Em decisão unânime, o Supremo Tribunal Federal (STF), autorizou medida cautelar para suspensão dos efeitos de dispositivos da Portaria 43/2020 do Ministério da Agricultura, Pecuária e Abastecimento/Secretaria de Defesa Agropecuária que libera o registro tácito de agrotóxicos e afins.

A decisão teve origem no julgamento das Arguições de Descumprimento de Preceito Fundamental (ADPFs) 656 e 658, ajuizadas, respectivamente, pelo partido Rede Sustentabilidade e pelo Partido Socialismo e Liberdade (PSOL).

O voto do ministro-relator, Ricardo Lewandowski, foi seguido pelo Plenário, para suspender a eficácia dos itens 64 a 68 da Tabela 1 do artigo 2º da Portaria 43/2020, relativo aos prazos para a aprovação tácita de agrotóxicos, com liberação da análise pelos órgãos competentes de vigilância ambiental e sanitária.

Facilidade do acesso

Os dispositivos discutido determinam prazo prazo de 180 dias para o pronunciamento da autoridade sobre o registro de fertilizantes e prazo de 60 dias para o registro de agrotóxicos. Na falta de pronunciamento decisivo da Secretaria de Defesa Agropecuária sobre a liberação, considera-se a ocorrência da aprovação tácita.

Nas ações demandadas, os partidos sustentam que a medida estimula e facilita o acesso e o consumo desses produtos sem a realização de estudos relativos à saúde e ao meio ambiente.

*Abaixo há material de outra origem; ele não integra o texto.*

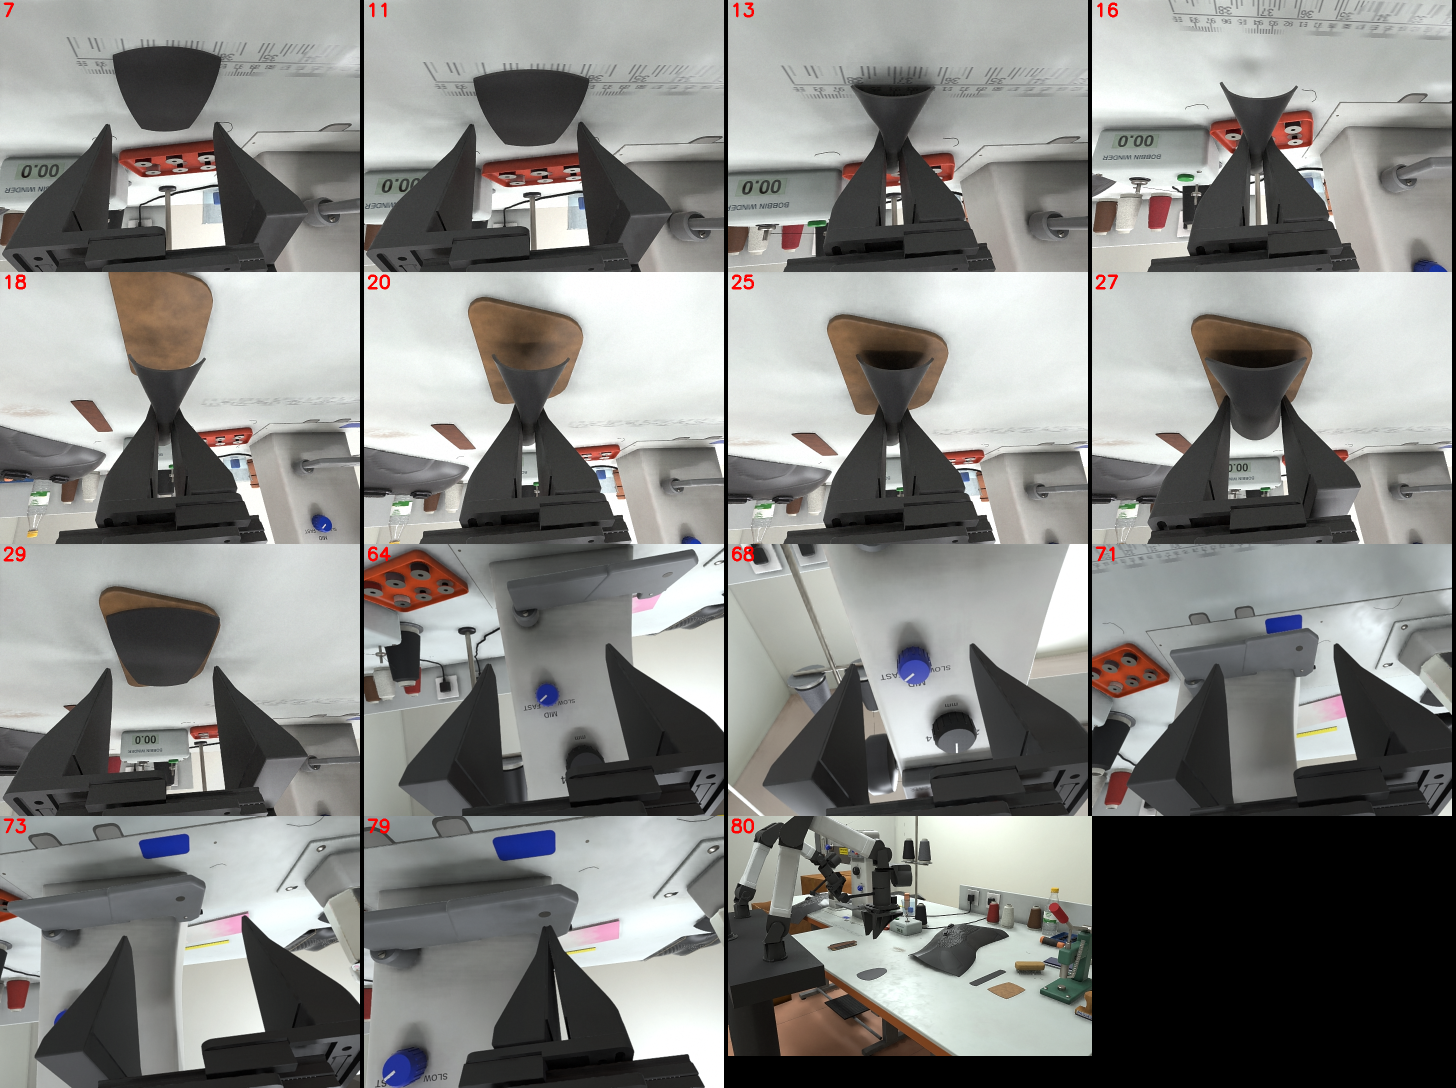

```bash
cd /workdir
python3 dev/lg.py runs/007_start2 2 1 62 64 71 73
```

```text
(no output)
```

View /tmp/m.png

De acordo com os partidos, Rede e PSOL, o país possui uma legislação firme para a regulação do uso de fertilizantes e agrotóxicos (Lei 7.802/1989 e Decreto 4.074/2002), entretanto, o Ministério do Meio Ambiente, sob o argumento de regulamentar a Lei de Liberdade Econômica (Lei 13.874/2019), flexibilizou a aplicação das regras, em afronta aos preceitos constitucionais de proteção à vida, à saúde humana, à função social da propriedade, à compatibilização entre a atividade econômica e a defesa do meio ambiente, entre outros argumentos.

Urgência

Desde março, o pedido liminar vem sendo analisado pelo Plenário. Entretanto, com o pedido de vista do ministro Luís Roberto Barroso, o julgamento foi interrompido, contudo, diante da urgência, pelo fato de que a Portaria 43/2020 do Ministério da Agricultura entraria em vigor em 01/44/2020, o relator, ministro Ricardo Lewandowski, deferiu liminar monocraticamente para suspender dispositivos da norma questionada, até a conclusão da análise da ação.

Lógica inversa

O ministro Lewandowski ressaltou que, é possível deduzir da Constituição Federal diversos princípios que traduzem um verdadeiro direito constitucional ambiental, dentre eles o da precaução.

“Isso significa que, onde existam ameaças de riscos sérios ou irreversíveis, não será utilizada a falta de certeza científica total como razão para o adiamento de medidas eficazes, em termos de custo, para evitar a degradação ambiental”, declarou.

O ministro-relator compreende que a portaria cria uma lógica inversa: frente a provável morosidade na análise de registros de agrotóxicos, fertilizantes e diversos produtos químicos obviamente prejudiciais à saúde, e encerrado o curto prazo para essa averiguação, considera-se tacitamente aprovada a sua liberação para utilização indiscriminada.

“A portaria ministerial, sob a justificativa de regulamentar a atuação estatal acerca do exercício de atividade econômica relacionada a agrotóxicos no país, para imprimir diretriz governamental voltada para maior liberdade econômica, feriu direitos consagrados e densificados após séculos de reivindicações sociais com vistas a configurar a dignidade humana como valor supremo da ordem jurídica e principal fundamento da República Federativa do Brasil”, afirmou.

Inaceitável

Diante dos fatos, o ministro decidiu que é inaceitável que uma norma posterior (e, sendo uma portaria, de hierarquia normativa inferior) determine a autorização tácita do registro de uma substância química ou agrotóxica sem analisar, com a devida rigidez, os quesitos básicos de segurança para sua utilização por seres humanos.

O relator ressaltou igualmente o risco de grave lesão à saúde pública que a utilização indiscriminada de agrotóxicos causaria, em momento de vulnerabilidade do sistema de saúde decorrente da pandemia da Covid-19. O Tribunal ainda irá julgar o mérito das ações em data a ser definida.